No, that’s worse, because now you can’t get a license to share/broadcast/republish the work at all, because you don’t know who owns it. Look up “orphaned works”.
It’s the great crime of copyrights that we have more 19th century literature to buy and read than we do 20th century literature, most of which is hopelessly bound up in millions of unknown estates, trusts, mergers, bankruptcies, etc, such that no one will touch them with a ten foot pole, no matter how much the public may clamor for them.
What makes “The Little Mermaid” any different than “Tarzan” in this regard? If you want to claim rights in an original expression of a new Tarzan novel, you cannot. This was no hurdle for that lazy moocher Walt Disney, however. It’s shitty that Disney made a billion dollar industry out of milking old creative works, but then bought Congress and promptly rolled up the carpet, denying anyone else the right to follow in his footsteps.

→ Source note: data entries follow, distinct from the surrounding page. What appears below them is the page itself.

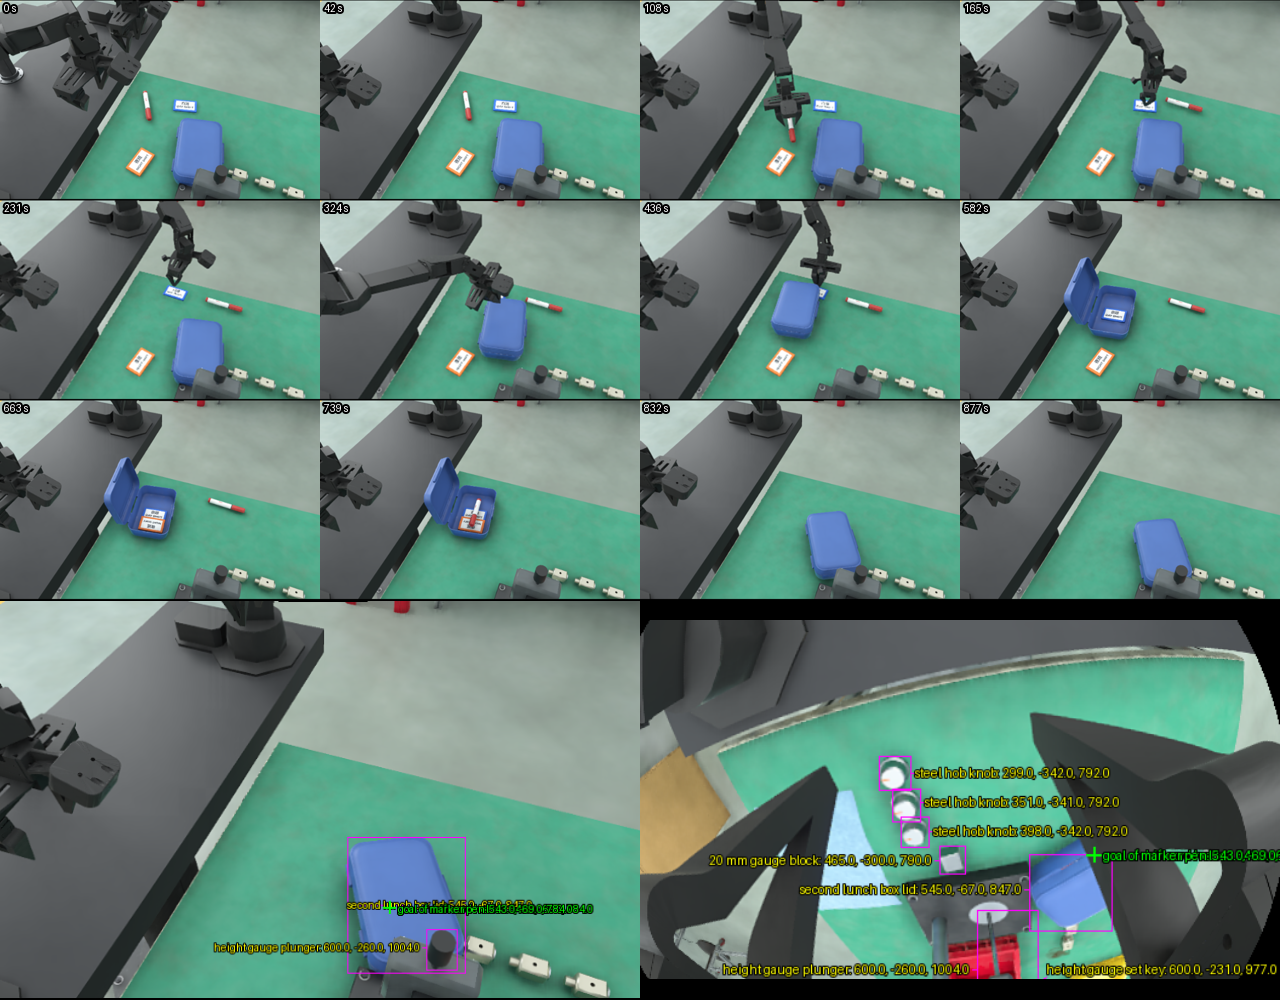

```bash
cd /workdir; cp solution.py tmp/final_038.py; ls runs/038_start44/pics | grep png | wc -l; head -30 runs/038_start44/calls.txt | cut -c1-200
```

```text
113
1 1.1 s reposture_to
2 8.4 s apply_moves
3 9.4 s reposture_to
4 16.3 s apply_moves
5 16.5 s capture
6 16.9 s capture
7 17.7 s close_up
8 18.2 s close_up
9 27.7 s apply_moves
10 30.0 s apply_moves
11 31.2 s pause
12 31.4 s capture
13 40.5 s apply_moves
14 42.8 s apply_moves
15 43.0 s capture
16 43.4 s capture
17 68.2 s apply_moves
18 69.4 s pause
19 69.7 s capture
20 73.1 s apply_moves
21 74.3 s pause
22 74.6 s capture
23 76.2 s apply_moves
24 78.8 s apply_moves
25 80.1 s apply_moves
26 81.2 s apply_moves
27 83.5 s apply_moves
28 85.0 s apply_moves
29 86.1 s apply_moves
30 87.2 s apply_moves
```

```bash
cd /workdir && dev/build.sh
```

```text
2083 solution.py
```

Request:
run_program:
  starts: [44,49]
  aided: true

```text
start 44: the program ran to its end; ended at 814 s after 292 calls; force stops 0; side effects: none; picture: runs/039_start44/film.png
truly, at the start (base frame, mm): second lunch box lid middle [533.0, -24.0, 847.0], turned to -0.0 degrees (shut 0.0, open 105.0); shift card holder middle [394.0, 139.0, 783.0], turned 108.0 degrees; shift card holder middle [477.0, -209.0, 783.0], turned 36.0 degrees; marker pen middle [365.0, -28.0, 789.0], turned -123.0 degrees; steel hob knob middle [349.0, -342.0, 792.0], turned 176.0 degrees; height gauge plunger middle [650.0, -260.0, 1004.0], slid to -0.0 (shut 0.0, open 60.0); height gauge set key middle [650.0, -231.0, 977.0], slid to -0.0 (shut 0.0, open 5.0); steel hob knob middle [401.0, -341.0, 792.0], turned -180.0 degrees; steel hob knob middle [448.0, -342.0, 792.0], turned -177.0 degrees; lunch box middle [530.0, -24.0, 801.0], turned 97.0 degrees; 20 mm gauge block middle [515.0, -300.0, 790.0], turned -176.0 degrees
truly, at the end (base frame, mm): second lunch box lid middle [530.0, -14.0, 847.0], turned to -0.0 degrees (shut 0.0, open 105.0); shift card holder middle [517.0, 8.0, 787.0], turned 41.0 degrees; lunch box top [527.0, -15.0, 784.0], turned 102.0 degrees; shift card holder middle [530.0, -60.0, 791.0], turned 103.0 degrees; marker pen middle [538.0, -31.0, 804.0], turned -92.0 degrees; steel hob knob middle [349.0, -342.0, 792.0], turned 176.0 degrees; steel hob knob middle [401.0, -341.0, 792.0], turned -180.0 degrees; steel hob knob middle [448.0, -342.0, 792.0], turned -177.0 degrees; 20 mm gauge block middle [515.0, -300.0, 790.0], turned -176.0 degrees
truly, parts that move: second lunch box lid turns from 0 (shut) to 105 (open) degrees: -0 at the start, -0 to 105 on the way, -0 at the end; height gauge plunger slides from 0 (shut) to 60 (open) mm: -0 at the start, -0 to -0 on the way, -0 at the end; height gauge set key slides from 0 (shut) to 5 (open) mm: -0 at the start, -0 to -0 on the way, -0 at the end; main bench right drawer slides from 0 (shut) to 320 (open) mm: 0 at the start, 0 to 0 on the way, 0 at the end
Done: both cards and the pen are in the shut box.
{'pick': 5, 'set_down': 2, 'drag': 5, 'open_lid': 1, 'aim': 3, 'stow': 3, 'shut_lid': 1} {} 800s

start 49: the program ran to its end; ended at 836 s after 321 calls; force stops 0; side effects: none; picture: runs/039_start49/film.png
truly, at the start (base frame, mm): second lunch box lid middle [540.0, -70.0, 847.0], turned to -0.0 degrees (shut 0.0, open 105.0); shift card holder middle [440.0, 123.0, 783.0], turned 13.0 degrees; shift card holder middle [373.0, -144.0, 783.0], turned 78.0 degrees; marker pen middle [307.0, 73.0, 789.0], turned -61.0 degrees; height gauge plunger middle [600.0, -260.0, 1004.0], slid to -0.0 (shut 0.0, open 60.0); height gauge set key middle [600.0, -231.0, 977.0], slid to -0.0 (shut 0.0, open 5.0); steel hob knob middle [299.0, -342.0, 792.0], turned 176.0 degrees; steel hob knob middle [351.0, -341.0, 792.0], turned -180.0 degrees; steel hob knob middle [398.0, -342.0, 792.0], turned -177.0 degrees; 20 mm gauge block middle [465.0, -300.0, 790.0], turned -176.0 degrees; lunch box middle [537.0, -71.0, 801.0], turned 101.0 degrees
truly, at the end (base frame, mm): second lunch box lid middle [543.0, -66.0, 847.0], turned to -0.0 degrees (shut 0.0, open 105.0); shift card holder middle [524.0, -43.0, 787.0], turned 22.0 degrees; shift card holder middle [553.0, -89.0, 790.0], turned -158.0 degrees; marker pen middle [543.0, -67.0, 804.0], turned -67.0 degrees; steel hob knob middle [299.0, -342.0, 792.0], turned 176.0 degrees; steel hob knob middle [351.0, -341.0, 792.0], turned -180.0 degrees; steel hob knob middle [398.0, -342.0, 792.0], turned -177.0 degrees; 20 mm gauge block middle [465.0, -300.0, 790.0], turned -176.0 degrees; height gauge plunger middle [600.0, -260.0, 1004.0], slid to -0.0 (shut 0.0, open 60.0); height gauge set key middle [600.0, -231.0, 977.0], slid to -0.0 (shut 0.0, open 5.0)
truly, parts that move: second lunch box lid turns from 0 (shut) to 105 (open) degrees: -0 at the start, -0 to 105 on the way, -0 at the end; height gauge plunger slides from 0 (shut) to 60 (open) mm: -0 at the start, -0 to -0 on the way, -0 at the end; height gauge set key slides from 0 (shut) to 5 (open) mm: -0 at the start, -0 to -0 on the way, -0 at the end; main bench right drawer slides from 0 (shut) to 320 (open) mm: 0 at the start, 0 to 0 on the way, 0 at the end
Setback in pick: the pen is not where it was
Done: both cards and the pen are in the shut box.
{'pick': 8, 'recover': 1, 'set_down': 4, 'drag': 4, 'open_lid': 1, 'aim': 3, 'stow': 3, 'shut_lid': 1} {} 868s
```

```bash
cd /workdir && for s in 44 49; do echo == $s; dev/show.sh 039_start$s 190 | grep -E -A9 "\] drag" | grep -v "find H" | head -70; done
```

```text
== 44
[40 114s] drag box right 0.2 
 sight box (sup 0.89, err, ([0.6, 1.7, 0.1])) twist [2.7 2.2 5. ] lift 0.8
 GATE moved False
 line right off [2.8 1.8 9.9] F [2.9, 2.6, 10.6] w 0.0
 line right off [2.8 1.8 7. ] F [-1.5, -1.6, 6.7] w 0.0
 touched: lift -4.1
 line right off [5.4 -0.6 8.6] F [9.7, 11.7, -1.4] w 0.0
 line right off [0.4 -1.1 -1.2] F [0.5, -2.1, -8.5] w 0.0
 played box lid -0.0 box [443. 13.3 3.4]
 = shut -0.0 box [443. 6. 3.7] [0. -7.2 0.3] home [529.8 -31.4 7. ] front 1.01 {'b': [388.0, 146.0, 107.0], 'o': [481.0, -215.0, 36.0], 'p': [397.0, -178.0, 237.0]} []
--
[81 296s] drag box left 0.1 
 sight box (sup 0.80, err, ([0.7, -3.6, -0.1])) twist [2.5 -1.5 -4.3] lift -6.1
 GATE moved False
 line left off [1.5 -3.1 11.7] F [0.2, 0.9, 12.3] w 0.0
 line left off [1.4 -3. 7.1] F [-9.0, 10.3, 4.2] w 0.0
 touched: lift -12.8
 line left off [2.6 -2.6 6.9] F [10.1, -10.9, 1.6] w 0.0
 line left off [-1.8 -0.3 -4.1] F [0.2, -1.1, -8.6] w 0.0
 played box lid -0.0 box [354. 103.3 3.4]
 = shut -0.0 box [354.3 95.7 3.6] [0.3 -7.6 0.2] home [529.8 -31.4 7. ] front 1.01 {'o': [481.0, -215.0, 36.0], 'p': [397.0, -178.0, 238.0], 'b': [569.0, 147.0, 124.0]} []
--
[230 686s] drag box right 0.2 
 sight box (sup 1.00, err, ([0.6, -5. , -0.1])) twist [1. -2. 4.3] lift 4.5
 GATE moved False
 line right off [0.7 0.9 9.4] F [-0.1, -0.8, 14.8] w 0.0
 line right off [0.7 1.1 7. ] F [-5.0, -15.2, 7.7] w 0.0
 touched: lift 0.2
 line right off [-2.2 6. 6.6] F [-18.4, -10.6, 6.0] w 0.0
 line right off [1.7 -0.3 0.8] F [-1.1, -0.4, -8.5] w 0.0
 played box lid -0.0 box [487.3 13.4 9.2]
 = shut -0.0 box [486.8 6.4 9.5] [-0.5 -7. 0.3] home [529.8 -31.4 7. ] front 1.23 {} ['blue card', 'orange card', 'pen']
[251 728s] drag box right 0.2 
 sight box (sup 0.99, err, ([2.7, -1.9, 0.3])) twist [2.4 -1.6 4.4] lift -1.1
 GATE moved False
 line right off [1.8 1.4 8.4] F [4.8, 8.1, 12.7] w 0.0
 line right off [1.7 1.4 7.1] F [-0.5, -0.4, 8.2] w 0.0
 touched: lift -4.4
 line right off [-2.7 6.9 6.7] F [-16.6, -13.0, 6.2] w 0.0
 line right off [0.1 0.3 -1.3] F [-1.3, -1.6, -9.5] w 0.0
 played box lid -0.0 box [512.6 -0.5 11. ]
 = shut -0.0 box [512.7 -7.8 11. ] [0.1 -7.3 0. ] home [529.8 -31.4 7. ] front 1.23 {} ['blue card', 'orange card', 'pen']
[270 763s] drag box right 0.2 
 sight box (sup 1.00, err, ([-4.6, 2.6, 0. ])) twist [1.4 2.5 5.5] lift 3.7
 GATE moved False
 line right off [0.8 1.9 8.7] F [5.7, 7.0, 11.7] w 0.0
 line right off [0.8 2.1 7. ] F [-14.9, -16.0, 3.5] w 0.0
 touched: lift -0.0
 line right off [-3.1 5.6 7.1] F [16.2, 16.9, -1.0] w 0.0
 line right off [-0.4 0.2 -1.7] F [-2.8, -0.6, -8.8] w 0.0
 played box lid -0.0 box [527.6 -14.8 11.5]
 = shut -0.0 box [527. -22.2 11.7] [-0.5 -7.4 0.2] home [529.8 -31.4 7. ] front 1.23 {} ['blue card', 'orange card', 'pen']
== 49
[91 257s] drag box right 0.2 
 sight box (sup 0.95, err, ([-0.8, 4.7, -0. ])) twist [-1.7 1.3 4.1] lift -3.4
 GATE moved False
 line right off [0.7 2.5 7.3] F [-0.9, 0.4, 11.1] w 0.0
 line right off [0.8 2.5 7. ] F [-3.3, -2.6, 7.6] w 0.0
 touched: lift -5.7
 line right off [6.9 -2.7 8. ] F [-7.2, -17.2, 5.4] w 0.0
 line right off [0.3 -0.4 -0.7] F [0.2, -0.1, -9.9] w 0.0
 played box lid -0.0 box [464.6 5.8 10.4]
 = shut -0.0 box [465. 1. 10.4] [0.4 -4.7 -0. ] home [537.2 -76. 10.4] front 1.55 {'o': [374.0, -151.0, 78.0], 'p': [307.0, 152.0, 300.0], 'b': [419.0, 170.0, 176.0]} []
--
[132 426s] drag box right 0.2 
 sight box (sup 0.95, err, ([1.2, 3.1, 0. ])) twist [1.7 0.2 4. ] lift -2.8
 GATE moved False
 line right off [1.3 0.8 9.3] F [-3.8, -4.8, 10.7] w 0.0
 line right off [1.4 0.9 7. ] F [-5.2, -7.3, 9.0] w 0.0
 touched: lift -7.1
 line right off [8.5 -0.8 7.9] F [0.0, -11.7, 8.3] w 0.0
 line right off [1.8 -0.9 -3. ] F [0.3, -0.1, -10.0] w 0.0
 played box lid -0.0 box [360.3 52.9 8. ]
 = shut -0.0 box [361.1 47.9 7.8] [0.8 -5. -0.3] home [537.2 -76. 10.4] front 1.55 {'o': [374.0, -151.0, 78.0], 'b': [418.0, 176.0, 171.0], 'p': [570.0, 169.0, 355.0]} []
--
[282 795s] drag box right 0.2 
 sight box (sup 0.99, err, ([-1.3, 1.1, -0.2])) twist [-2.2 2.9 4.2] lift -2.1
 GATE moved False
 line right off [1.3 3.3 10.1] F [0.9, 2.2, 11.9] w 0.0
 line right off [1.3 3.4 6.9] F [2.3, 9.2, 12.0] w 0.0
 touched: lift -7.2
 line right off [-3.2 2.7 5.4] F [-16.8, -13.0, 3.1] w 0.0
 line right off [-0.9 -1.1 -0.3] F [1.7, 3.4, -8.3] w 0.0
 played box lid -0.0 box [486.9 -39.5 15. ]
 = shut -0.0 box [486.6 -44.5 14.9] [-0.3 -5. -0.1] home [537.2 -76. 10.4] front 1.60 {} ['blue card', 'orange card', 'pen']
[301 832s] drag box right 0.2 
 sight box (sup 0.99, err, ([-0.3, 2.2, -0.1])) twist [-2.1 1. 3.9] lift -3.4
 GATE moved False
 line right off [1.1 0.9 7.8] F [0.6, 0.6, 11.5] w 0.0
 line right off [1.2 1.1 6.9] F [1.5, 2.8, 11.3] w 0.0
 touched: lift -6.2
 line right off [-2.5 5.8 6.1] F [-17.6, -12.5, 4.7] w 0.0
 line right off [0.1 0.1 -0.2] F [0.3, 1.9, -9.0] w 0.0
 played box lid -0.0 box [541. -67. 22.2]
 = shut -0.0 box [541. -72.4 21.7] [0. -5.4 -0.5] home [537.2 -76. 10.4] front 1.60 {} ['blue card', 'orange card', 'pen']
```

From Shakespeare to Walt Disney, there is a long tradition of revamping older creative works for modern times. Apparently, since 1922, that tradition has been prohibited by law. That’s a damn shame, whether you want to “find ways to milk properties that others have created” or not.
There are certain limitations on its use due to trademark issues, but that’s a totally different subject that Kadmos stubbornly insists upon conflating with copyright. You shouldn’t let his confusion cloud your thinking.
While not the same as public domain, one could assign copyright ownership to an entity that will not assert its rights. Something like Project Gutenberg.
How does the United States handle the copyrights it owns? Much of what it produces cannot be copyrighted. What happens if I assign copyright of my work to it?
You can declare that you will not prevent reuse right now without getting anyone else involved in your legal matters. There is also a CC license form that is essentially equivalent. The problem is making other people aware of your declaration.
I’m not sure what you mean by the copyrights the United States owns. Government documents are not copyright in the first place, except for a few special exemptions, so the U.S. does not own any. You are free to publish government documents, charge money for them, alter them, or anything else you please. A famous case is the illustrated edition of Nixon’s Commission on Pornography Report.
If I write a book and give complete ownership of the copyrights to the United States, what happens? Can it refuse? Does it auction it off as if you donated an automobile? Does it hold it and zealously sue anyone who violates the copyright? Does the copyright effectively disappear because there’s no mechanism for the United States to enforce its copyrights?
There is no legal person called “the United States” that encompasses or is embodied in all citizens, nationals and residents of the United States that is capable of owning intellectual property.